Though Vietnam’s economy will suffer in the short term from the novel coronavirus epidemic, the country’s drive to integrate into the global economy will continue to create plenty of new opportunities for trade and investment in the long run, experts have said.
HCM City – Though Vietnam’s economy will suffer in the short term from the novel coronavirus epidemic, the country’s drive to integrate into the global economy will continue to create plenty of new opportunities for trade and investment in the long run, experts have said.
The recent Annual Vietnam Business Community Sentiment Index showed a huge drop in overall business confidence in Vietnam for 2020 compared to last year due to the epidemic originating in China.
Ralf Matthaes, managing director of Infocus Mekong Research, said: “I have been living in Vietnam for over 26 years and have never seen such a huge plummet in overall confidence, not even during the 2010-2011 real estate bubble burst.”
Frederick Burke, managing partner of Baker Mckenzie law firm and a veteran of WTO Accession and Bilateral Trade in Vietnam, said however that the country’s integration into the global economy through free trade agreements would continue to create new opportunities for trade and investment over the years.

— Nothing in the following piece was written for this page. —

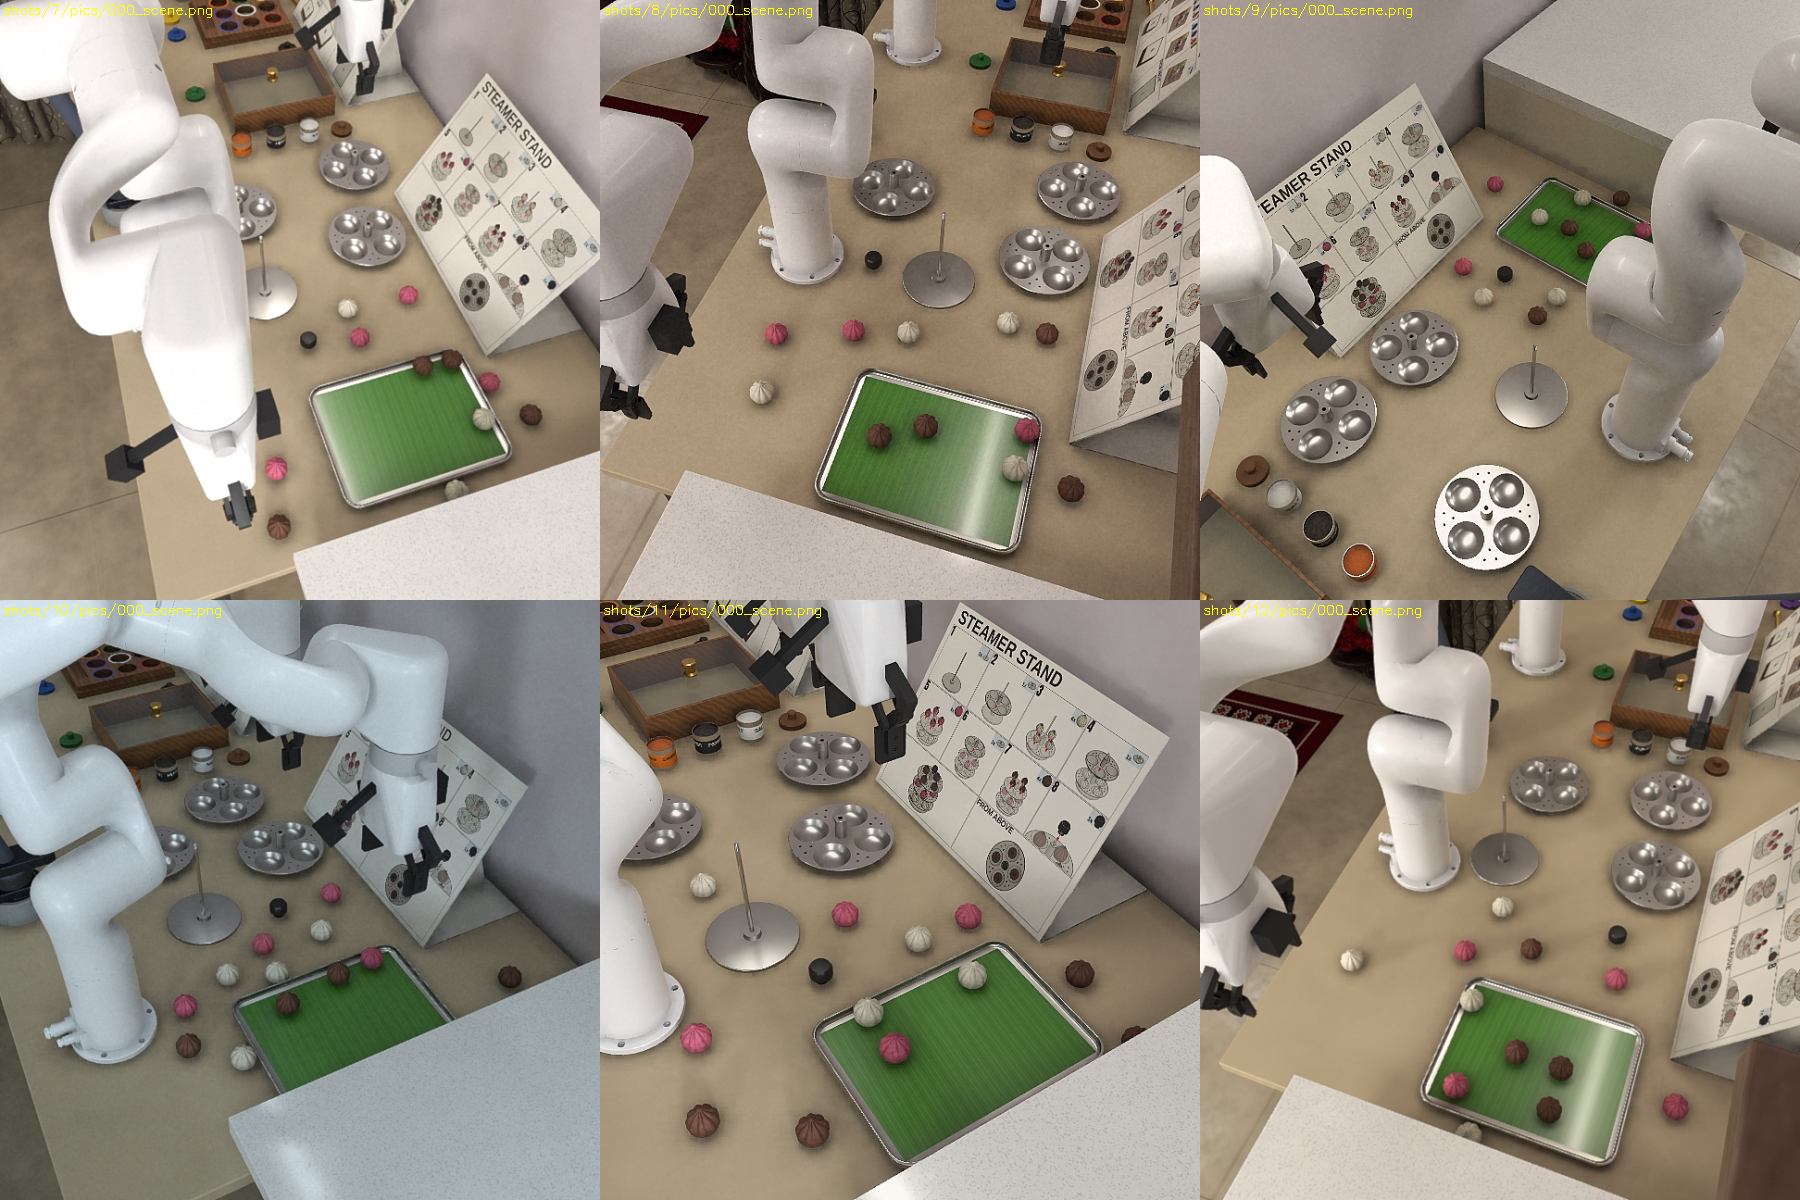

This year, there would be challenges for many businesses that might not be strong enough to withstand the shocks to the supply chain and credit availability, he warned.
“The tourism industry was the first to feel it, but even manufacturing for export is starting to feel the pain as imported components from China are getting held up in China’s shutdown.”
“Resiliency in supply chains has already become a theme and now it’s front and centre.”
Matthaes said: “This year will certainly dampen short-term gains for Vietnam, especially in the consumer-based sectors, as consumers proceed with caution.
“However, as one of the most optimistic, resourceful and resilient peoples in Asia, this should only be a blip on Vietnam’s overall economic trajectory.
“Coronavirus will not derail Vietnam’s amazing rise to the top of the Asian economic food chain.”
Last year was a positive one in Vietnam for business with 6.5 percent GDP growth, record growth in exports and foreign direct investment and inflation being controlled at 3.5 percent, he said.
Chris Hunt, manager director of HCM City Securities Corporation (HSC), said: “It is still early days living with the new strain of COVID-19 virus.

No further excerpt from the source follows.